The pregnancy then pushes her into situations where she must make adult decisions before she fully understands the world she has entered. This coming of age is not simple rebellion; it is a painful education in consequences, secrecy, and unequal power.

Baker matures because she stops relying on the promises of others and begins to recognize when people are using shame to control her. Her growth comes from seeing clearly, even when that clarity hurts.

Shame, Silence, and Reputation

The fear of disgrace controls nearly every response to Baker’s pregnancy. Her family’s concern is not only about her health or emotional state, but also about what neighbors, teachers, and institutions might think.
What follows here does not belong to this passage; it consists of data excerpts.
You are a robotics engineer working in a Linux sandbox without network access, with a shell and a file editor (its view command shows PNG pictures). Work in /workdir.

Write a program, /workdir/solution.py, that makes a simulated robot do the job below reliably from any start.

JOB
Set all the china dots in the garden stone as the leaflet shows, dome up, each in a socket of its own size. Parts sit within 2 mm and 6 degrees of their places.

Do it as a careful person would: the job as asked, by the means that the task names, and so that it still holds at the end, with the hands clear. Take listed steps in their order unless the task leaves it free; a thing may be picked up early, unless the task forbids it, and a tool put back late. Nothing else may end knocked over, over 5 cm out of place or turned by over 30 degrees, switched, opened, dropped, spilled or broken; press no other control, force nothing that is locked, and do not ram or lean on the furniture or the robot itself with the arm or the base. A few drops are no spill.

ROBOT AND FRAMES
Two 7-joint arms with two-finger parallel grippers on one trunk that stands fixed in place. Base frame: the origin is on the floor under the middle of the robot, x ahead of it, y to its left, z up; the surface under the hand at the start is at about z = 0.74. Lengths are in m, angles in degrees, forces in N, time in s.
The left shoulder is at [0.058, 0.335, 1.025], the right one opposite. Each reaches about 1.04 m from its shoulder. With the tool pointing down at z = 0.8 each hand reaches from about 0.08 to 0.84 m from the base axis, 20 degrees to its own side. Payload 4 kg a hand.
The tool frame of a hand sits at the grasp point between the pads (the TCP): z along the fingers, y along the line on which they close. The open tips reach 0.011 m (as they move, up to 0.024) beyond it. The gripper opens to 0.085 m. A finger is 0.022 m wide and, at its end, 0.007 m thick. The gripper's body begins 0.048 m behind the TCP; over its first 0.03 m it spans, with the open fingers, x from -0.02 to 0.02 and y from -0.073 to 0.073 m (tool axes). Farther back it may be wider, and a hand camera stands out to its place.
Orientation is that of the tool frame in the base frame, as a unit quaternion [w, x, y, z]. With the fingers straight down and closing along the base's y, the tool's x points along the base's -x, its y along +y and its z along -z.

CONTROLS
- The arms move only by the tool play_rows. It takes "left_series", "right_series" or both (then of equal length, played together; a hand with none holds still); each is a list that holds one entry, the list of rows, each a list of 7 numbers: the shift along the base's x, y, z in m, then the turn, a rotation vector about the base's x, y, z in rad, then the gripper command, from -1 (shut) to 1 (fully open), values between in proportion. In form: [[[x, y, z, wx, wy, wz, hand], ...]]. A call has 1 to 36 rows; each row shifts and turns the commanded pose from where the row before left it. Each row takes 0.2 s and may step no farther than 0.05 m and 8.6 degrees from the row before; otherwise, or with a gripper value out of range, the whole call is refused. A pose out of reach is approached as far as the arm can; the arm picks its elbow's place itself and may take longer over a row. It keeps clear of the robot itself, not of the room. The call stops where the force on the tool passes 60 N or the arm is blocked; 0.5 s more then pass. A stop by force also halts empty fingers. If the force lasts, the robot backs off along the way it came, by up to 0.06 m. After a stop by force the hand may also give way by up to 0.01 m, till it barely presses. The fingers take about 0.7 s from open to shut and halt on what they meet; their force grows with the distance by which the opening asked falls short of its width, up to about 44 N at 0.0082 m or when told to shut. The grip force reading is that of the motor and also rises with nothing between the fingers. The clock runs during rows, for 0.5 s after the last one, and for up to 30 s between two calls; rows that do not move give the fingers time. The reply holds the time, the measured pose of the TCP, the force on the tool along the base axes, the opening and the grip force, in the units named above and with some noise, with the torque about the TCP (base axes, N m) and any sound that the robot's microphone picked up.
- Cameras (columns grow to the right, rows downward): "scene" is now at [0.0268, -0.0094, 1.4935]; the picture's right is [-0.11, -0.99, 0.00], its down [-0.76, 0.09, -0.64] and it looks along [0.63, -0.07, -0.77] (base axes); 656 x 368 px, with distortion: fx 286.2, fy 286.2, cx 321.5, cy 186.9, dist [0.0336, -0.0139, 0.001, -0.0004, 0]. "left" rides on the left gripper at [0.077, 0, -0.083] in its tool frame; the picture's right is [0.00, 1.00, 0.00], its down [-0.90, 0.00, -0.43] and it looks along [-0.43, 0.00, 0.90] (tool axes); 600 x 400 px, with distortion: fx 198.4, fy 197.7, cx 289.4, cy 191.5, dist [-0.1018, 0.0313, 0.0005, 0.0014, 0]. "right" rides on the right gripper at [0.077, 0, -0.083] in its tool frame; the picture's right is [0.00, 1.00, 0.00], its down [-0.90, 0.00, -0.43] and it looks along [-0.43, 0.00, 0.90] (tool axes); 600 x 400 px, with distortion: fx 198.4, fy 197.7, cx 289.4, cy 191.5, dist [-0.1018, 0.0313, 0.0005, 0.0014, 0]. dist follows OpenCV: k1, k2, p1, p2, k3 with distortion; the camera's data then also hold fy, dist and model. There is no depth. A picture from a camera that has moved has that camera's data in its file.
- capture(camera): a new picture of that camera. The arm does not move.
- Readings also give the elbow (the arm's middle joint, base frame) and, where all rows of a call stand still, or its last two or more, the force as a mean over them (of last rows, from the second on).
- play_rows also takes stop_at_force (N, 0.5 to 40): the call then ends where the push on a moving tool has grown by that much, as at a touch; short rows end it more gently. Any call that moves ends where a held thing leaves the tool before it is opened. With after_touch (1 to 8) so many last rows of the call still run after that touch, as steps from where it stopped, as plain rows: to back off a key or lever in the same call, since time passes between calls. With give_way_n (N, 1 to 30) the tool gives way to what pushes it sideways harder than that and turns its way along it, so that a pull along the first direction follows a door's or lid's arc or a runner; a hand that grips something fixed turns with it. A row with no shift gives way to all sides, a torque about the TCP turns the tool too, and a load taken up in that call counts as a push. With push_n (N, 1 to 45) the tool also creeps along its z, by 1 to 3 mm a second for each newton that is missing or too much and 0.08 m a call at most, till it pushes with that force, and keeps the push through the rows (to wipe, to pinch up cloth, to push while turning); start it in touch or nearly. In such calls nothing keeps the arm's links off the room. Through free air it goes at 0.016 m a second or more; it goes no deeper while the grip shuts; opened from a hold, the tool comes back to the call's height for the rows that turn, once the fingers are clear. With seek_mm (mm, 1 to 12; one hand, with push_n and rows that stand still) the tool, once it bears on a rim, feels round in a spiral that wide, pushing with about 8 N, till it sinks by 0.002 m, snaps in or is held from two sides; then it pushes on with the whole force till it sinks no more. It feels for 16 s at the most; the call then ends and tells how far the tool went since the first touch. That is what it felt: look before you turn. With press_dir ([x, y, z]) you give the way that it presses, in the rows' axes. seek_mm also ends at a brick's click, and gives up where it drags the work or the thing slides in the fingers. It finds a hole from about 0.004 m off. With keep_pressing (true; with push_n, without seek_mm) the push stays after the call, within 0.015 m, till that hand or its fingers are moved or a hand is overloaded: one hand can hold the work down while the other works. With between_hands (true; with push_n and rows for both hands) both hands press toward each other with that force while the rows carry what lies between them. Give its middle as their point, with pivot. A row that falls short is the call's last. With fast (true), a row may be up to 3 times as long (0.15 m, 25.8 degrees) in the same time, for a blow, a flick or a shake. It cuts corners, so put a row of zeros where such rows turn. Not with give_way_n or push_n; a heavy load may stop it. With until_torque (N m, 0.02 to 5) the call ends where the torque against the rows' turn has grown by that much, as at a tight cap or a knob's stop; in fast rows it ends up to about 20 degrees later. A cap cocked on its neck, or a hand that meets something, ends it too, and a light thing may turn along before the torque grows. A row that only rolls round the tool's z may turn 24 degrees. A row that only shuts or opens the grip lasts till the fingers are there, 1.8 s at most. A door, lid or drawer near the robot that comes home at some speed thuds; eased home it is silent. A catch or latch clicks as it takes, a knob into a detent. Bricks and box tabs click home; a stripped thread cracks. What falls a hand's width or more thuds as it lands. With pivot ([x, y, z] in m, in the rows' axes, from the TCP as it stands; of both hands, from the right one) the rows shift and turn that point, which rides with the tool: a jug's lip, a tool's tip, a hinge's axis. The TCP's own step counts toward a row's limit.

The fake story about Paris shows how reputation can become more important than truth. Instead of allowing Baker to be seen as a young woman in crisis, her family creates a polished lie that protects public respectability.

This silence isolates her further because she cannot openly ask for help, explain her fear, or grieve the future she thought she would have. The maternity home depends on the same culture of secrecy.

Girls are hidden away so society can pretend they do not exist, and their babies can be absorbed into more acceptable families. Shame works as a form of punishment, even before any official punishment occurs.

The more Baker is told to hide, the more she understands that silence benefits the people protecting appearances, not the girls who are suffering.

Female Solidarity and Resistance

The strongest support Baker receives comes from other girls and women who understand parts of her struggle, even when they are imperfect or afraid themselves. May first represents escape from Baker’s controlled life, but later becomes part of Baker’s path toward real choice.

Michelle is especially important because her pain reveals what can happen when girls are pressured into surrendering their children without genuine consent. Through Michelle, Baker sees that obedience may not bring peace; it may create lasting regret.

The bond between the girls at the maternity home matters because they recognize each other as people, not problems to be solved. Their conversations and shared fears give Baker the courage to question the system around her.

Resistance here is not shown as a dramatic speech, but as a series of choices: refusing to accept lies, planning an escape, seeking help, and finally facing the truth of motherhood directly. Female solidarity gives Baker the strength to imagine a future beyond the one others prepared for her.